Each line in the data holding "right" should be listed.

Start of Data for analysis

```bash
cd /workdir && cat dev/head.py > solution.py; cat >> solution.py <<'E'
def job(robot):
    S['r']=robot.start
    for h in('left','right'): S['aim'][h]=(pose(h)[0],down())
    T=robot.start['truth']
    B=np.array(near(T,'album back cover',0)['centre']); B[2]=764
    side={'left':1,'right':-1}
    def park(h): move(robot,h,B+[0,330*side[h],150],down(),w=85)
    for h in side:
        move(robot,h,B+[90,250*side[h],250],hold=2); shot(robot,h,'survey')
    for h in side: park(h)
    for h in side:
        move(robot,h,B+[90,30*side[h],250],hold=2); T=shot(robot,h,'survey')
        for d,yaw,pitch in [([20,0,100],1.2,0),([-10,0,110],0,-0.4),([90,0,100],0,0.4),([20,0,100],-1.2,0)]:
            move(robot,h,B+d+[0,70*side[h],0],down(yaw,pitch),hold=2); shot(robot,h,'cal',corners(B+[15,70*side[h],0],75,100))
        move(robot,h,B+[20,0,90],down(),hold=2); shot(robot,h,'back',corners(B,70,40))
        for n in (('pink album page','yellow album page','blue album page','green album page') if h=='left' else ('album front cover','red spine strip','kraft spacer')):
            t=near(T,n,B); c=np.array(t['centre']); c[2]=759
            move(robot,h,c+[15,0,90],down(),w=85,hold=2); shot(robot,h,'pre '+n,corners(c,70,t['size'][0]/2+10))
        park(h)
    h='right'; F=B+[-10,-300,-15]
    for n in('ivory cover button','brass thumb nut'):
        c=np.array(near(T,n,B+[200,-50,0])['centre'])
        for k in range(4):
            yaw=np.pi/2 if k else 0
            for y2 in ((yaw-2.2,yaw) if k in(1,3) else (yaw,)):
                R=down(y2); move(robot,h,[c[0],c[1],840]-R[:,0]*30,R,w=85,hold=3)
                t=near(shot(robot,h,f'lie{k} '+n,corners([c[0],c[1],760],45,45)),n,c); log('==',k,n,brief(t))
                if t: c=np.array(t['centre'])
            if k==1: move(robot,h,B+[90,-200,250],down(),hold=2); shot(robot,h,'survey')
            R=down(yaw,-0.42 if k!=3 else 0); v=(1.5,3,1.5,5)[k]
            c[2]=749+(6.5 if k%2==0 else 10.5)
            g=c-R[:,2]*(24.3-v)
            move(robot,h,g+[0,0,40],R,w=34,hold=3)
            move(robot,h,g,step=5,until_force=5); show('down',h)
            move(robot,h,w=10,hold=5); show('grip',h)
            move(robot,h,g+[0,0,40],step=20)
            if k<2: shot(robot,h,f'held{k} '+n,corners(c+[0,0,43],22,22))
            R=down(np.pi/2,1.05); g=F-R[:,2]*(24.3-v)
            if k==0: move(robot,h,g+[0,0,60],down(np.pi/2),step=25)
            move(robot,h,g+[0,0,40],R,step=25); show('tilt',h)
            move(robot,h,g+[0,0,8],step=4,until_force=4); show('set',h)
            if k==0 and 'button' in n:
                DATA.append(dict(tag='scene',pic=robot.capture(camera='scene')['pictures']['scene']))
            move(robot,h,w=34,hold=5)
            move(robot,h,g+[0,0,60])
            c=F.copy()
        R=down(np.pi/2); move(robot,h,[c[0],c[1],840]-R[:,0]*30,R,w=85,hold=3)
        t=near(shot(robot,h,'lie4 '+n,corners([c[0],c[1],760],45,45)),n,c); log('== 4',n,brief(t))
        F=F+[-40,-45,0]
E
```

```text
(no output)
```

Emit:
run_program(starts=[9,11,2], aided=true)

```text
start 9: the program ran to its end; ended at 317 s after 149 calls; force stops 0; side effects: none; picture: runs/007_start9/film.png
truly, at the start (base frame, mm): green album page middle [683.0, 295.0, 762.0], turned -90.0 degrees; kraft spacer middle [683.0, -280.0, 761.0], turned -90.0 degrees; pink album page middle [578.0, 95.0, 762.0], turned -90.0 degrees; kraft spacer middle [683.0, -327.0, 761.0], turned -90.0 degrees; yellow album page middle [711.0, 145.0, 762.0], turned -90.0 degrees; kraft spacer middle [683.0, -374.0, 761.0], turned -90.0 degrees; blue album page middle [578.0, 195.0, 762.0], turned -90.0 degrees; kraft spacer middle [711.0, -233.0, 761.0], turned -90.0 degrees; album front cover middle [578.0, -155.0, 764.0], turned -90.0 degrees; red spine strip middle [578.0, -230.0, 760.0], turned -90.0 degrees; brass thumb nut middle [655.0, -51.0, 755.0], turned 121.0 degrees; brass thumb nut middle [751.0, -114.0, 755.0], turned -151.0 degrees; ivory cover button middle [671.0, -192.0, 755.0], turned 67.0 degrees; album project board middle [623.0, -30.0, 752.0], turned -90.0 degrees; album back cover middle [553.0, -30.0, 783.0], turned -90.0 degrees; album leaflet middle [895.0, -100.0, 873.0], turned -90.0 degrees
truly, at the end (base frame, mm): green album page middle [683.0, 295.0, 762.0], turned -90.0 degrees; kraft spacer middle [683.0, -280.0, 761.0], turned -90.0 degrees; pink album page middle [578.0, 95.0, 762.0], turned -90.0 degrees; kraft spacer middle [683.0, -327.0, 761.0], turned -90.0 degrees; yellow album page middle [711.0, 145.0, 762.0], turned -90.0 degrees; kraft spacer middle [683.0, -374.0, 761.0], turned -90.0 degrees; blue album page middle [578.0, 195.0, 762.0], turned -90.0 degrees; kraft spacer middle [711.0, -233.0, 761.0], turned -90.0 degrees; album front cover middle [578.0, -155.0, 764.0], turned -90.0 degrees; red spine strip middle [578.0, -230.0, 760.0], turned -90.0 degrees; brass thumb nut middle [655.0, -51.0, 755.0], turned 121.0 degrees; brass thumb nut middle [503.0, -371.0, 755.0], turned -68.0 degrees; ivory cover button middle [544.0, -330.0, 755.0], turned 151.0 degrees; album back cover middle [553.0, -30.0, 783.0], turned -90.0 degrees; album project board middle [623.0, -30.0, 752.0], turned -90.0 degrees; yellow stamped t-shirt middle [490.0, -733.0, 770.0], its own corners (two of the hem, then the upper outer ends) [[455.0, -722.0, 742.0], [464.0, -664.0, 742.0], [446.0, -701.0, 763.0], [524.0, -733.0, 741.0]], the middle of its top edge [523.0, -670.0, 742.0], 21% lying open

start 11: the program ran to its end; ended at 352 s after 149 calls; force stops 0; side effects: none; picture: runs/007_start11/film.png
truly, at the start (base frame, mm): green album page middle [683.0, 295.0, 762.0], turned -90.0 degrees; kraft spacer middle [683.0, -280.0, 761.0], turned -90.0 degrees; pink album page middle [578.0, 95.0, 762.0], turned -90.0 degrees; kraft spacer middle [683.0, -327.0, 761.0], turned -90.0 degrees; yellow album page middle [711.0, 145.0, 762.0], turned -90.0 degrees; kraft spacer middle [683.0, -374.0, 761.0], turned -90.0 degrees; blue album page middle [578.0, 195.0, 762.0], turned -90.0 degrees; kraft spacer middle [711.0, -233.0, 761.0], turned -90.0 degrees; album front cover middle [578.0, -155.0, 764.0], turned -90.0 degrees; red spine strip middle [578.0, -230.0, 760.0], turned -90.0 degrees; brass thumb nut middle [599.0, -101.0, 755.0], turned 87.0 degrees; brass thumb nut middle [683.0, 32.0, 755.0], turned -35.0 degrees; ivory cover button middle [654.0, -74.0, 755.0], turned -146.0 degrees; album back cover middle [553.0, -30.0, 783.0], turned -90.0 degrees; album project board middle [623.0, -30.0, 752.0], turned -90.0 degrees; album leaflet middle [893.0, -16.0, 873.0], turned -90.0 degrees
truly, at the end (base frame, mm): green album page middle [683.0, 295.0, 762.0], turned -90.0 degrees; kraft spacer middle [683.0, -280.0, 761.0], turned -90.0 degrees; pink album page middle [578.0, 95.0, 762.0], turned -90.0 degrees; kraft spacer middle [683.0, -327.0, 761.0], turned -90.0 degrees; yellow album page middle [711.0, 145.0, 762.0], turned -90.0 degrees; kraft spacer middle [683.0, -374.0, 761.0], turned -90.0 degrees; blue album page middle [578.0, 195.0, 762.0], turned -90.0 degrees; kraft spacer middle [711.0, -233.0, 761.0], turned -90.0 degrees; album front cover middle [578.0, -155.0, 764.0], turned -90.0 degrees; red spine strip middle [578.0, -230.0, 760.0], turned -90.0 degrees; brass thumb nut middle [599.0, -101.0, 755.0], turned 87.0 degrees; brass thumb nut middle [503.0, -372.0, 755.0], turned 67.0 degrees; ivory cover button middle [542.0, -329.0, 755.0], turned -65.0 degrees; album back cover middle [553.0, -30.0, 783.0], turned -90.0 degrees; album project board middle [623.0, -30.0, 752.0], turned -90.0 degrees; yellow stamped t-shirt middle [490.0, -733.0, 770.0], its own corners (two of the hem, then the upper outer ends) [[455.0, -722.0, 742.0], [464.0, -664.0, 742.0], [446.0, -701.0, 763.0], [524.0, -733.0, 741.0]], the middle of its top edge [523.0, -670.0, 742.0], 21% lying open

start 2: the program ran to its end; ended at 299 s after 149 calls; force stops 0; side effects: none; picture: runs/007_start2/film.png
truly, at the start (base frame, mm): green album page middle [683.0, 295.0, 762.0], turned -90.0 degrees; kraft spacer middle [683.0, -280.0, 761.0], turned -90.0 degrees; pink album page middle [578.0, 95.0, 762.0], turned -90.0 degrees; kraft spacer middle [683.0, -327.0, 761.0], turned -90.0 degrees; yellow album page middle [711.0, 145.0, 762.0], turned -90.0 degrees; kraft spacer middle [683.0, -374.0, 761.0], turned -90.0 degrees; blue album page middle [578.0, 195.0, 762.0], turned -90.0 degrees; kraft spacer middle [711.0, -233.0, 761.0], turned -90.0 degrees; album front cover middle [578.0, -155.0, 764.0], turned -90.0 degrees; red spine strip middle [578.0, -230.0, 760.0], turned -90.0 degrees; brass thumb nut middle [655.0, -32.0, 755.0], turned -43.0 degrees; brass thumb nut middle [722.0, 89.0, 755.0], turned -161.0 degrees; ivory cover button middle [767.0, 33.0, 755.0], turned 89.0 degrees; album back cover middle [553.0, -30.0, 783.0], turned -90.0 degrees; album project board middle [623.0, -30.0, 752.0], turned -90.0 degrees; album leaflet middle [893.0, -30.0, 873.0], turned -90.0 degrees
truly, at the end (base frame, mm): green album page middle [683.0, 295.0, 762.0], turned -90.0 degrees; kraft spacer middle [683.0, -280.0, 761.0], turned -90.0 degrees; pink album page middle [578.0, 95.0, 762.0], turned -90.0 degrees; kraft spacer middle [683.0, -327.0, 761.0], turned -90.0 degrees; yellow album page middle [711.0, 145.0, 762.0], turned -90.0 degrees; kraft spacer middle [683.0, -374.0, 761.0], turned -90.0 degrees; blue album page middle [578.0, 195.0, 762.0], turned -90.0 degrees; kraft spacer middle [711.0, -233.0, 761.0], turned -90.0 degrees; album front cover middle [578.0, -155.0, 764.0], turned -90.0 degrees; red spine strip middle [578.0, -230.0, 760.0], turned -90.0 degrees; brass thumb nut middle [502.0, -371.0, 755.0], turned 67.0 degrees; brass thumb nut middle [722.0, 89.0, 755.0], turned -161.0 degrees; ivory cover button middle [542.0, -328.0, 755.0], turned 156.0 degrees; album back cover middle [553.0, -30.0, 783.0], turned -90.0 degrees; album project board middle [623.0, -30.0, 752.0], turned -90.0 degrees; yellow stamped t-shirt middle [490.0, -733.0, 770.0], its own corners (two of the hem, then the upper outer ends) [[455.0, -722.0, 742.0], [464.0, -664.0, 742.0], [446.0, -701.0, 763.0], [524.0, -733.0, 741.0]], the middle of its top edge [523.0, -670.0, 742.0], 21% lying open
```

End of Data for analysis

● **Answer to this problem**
    for h in('left','right'): S['aim'][h]=(pose(h)[0],down())
    side={'left':1,'right':-1}
    h='right'; F=B+[-10,-300,-15]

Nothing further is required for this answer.